Today, the protests intensified as demonstrators linked arms to prevent Mr Yanukovich and his staff from entering the cabinet building where he carries out his duties as prime minister. "The prime minister could not get into his office in the government building and so could not hold his planned meetings," a government official said.
The development came after Mr Yushchenko's deputy, Yulia Tymoshenko, called on supporters to surround government buildings and disrupt transport systems.
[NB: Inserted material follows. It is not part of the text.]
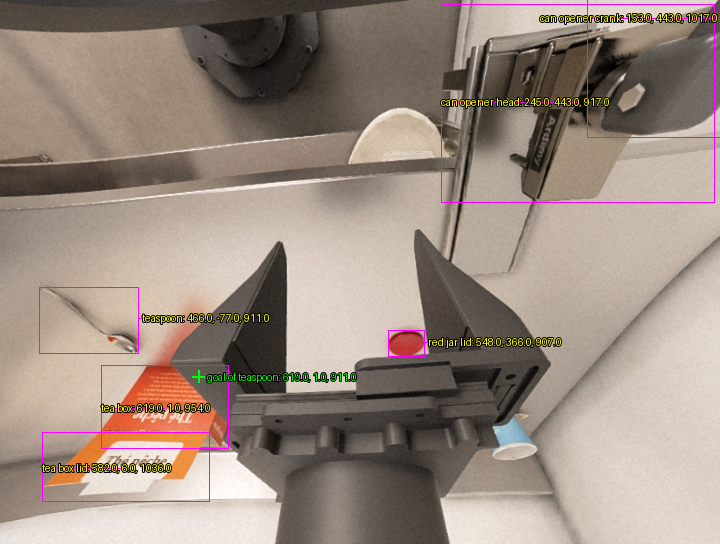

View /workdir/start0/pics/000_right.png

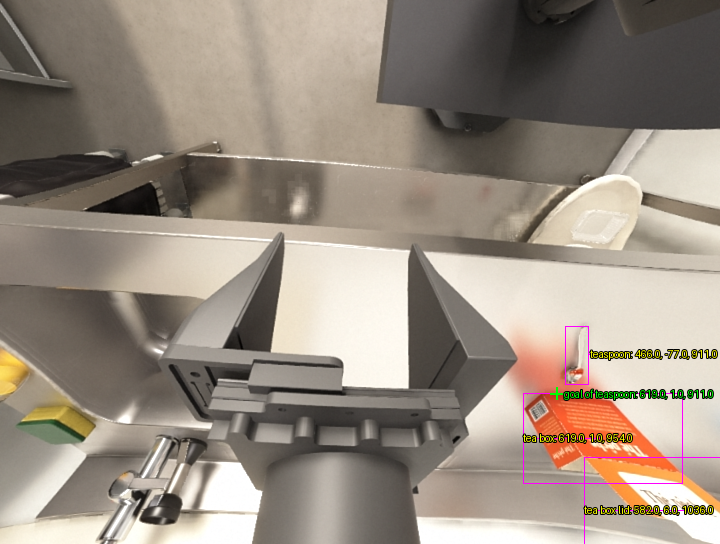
Protesters also blocked nearby streets with buses and vans draped in orange banners, representing Mr Yushchenko's party. Apart from a few traffic policemen wearing orange armbands, there were no police present in the immediate vicinity, but special forces had parked some 30 trucks and jeeps in an alley and police were packed into about 12 buses nearby.
Either the police have decided not to support the continued proclamations of the government that President Kuchma's hand-picked successor won the election, or they're afraid to confront the massive protests. Neither case bodes well for Kuchma and the announced winner of the election, Viktor Yanukovych. The erosion of government services will only escalate the protests as Ukrainians see that they are having an effect on Kuchma's willpower.
To that end, Kuchma has agreed to meet with Yuschenko in an attempt to reach a negotiated settlement that will restore order to the Ukraine:
Ukraine's outgoing president will meet Friday with opposition leader Viktor Yushchenko in the presence of Prime Minister Viktor Yanukovych and European envoys in a bid to solve a political crisis over the country's disputed election, a European Union official said. ...
"Any revolution must end in peace," Kuchma said in a televised statement. "The sooner this so-called revolution ends, the better it will be for the Ukrainian people."
The meeting will include European Union foreign policy chief Javier Solana, Polish President Aleksander Kwasniewski and Lithuanian President Valdas Adamkus, said Solana's spokeswoman, Christina Gallach.
So far, no reports have given any indication of an imminent threat of violence, but the longer the crisis lasts the more opportunity there will be for it to start. An outburst of violence might be all the excuse needed for Kuchma to request military assistance from Vladimir Putin, which could wind up tying the Ukraine more tightly into Russia's orbit than since its independence. Putin surely knows that his relationships with Western nations are already strained, but he probably couldn't resist the temptation if he received a public appeal for help from Kuchma.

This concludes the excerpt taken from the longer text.